Quanto alla causa di beatificazione, l’iter aveva subito una battuta d’arresto nel 2004, quando la Commissione appositamente nominata dalla Congregazione Romana per la Causa dei Santi espresse dubbi circa il martirio del venerabile Don Antonio Seghezzi, dubbi da chiarire dal punto di vista storico partendo dalla realtà della Resistenza bergamasca, cui Don Antonio non aveva partecipato in modo attivo, ma soltanto sostenendo spiritualmente i suoi giovani. I postulatori, don Tarcisio Tironi in testa, stanno insistendo, anziché sull’”eroicità delle virtù”, sul concetto di “martirio” ”, approfondendo la questione della consegna spontanea di Don Antonio alle autorità tedesche: strada che appare la più congrua perché è la più rispondente alla verità. Strada comunque lunga ed irta di ostacoli, anche perché molti dei giovani che il sacerdote aveva assistito, testimoni al processo diocesano dall’’89, sono venuti a mancare. E forse è questa è anche la ragione per cui sono diminuiti i pellegrinaggi a Premolo, organizzati e guidati dagli ex-giovani, appunto, che tornavano a trovare il loro Don Antonio.
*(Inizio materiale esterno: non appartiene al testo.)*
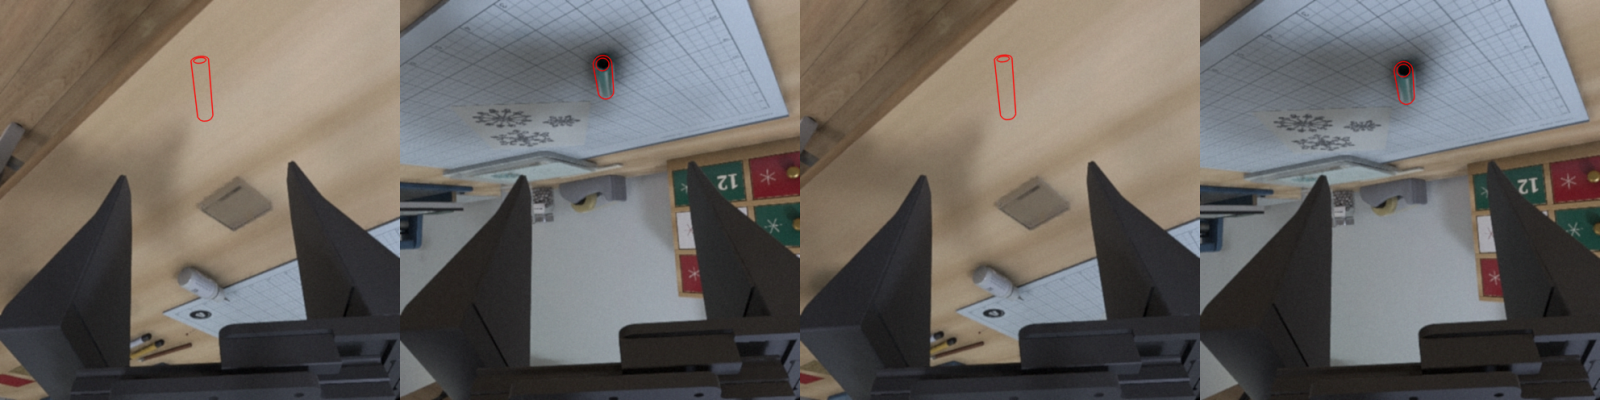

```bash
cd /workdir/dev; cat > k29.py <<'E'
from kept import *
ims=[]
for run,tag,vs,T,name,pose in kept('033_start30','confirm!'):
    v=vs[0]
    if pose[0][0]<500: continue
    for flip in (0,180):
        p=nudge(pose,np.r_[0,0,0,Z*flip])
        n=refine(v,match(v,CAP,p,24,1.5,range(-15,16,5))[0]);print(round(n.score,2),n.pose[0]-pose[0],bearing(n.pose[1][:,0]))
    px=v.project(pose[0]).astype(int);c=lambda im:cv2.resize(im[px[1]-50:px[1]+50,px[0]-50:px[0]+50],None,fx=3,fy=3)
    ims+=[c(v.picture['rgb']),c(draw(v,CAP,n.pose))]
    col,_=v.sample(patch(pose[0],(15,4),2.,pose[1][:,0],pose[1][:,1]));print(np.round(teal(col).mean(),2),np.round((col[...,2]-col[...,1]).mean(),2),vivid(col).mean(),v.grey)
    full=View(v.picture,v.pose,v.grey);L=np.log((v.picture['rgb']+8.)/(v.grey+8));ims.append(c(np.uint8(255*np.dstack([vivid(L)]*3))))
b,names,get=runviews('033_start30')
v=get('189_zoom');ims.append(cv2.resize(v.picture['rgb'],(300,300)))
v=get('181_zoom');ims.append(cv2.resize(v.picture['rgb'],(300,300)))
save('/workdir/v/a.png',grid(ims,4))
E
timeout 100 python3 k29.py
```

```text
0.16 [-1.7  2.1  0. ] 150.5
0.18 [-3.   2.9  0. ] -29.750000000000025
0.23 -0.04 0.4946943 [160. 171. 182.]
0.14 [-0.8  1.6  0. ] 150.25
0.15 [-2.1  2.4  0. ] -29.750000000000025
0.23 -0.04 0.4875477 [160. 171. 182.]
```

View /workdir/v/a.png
Certo è comunque che la lentezza del processo di beatificazione continua a suscitare perplessità e rammarico sia tra i fedeli che tra i compaesani, perché la dedizione e la passione pedagogica per i giovani non è ancora stata recepita e raccolta nella sua radicalità evangelica.

Anche perché sarebbe forse doveroso chiedersi quali occasioni di riflessione, di formazione, di arricchimento spirituale vengano offerte, nei nostri paesi, ai giovani di oggi e soprattutto quali esempi di coerenza tra i valori cui si dice di credere e le scelte concrete di tutti i giorni. Chiedersi insomma se alla base di tanto cosiddetto disagio giovanile non ci sia il rarefarsi di figure luminose ed esemplari come quella di don Antonio Seghezzi.